でも、きっとラテンの国々がいつまでたっても先進諸国の人たちに駆逐され、搾取され、最終的に彼らのものを根こそぎ奪われているのも、彼らが「自己の正しさ」を正当化し続けているからではないだろうか。

メキシコの漁師と旅行者という寓話があるが、同じように小さな漁村で漁をしながら生活している人たちにも様々なバックグランドがあり、人生経験がある。個人的には結果的にはメキシコの小さな漁村で楽しく歌でも口ずさみながら生活することになっても、それでもやはり世界に出て勝負をして、あらゆることを経験してみたいと思う。

どんな幸せな生活を送っていようとも、現状に満足してしまえば停滞しかない。 現代ではこんなにもたくさんのことが可能になり、一昔前では夢のようなことが今は誰にでもできるようになっている。それをやはり体験しないのは損な気分になってしまう。

ラテンの人たちは確かに幸せそうだし、そこに偽りはないだろう。そして、獰猛な先進諸国の人たちはある意味不幸な人もたくさんいるけど、少なくてもより多くの人生経験を積むことは可能だ。両者には埋めがたい溝があるが、どちらも等分な可能性を秘めており、結局は自分が生まれた環境や文化を乗り越えて、「そとの世界」へと飛び出していける人たちには大きな未来が開いていると思っている。

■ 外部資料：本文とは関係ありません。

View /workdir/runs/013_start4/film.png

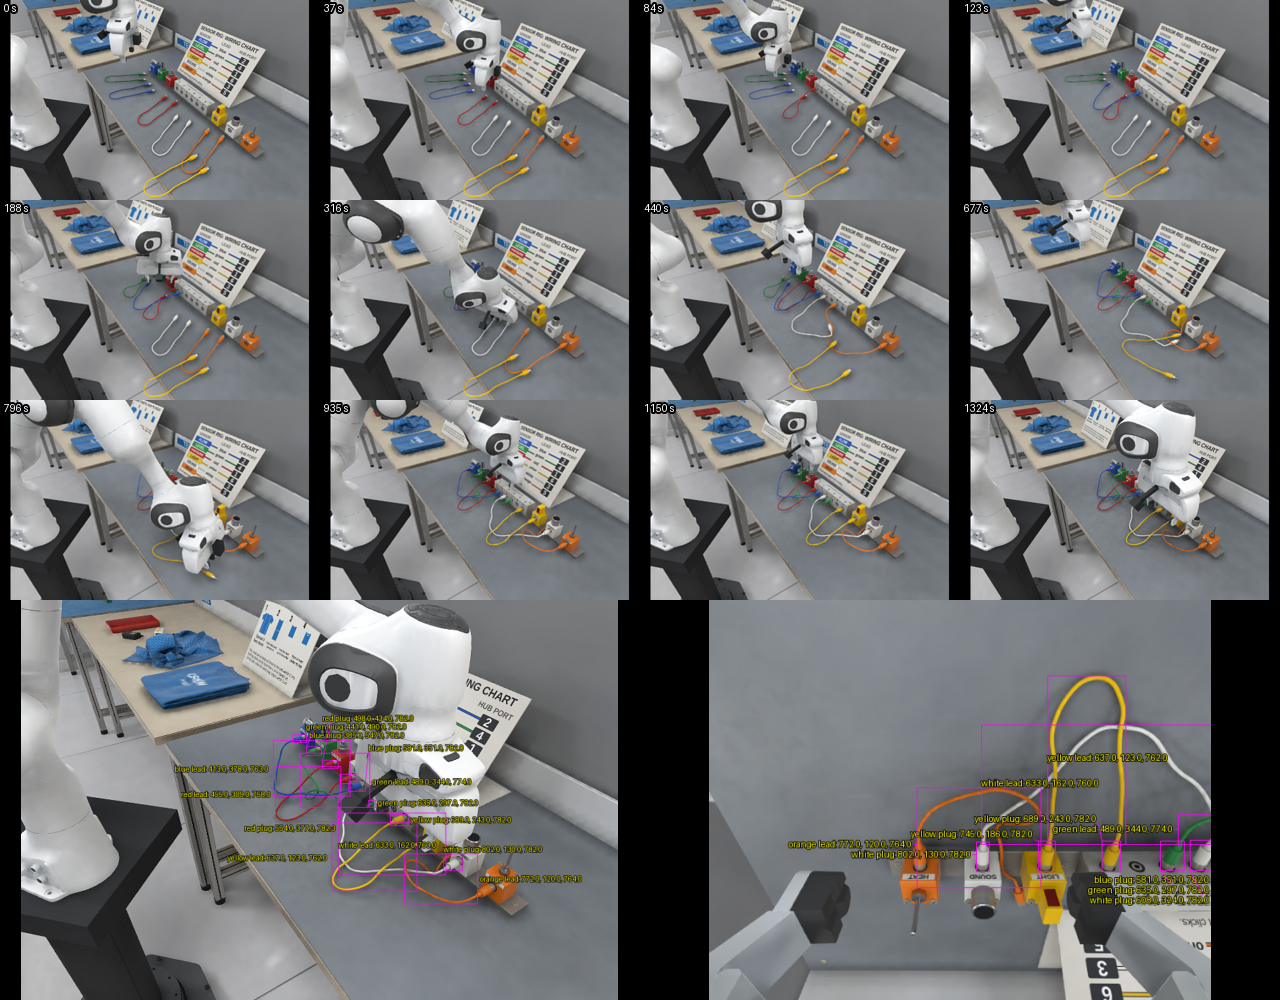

発展途上国の人たちにとって物理的に「そとの世界」に飛び出すことは難しいかもしれないが、インターネット上では容易にできるし、人の経験を自分のことのように捉えれば、そこから多くのことを学ぶことは可能だろう。

想像力がなければ、どんなに人生経験を積んでもけっして、そこから何も学ぶことは出来ない。 この「想像力が圧倒的に欠如したラテンの世界」で人々が一向に何も学ぶことが出来ないのは、それが原因ではないかと思う。

幸せには色々な定義があるが、自分にとっては「幸せとは、いつも自分を更新している」ことであり、今日とは違う明日を日々更新することだ。

少なくても、「メキシコのちっぽけな島でクレジットカードが使用不可」になったくらいでこんな長々とブログを書くだけの想像力を持ち合わせてはいるので、人生経験を積むことだけはしっかりできてはいる。それをもっと活かして今日とは違う明日を毎日送っていきたい。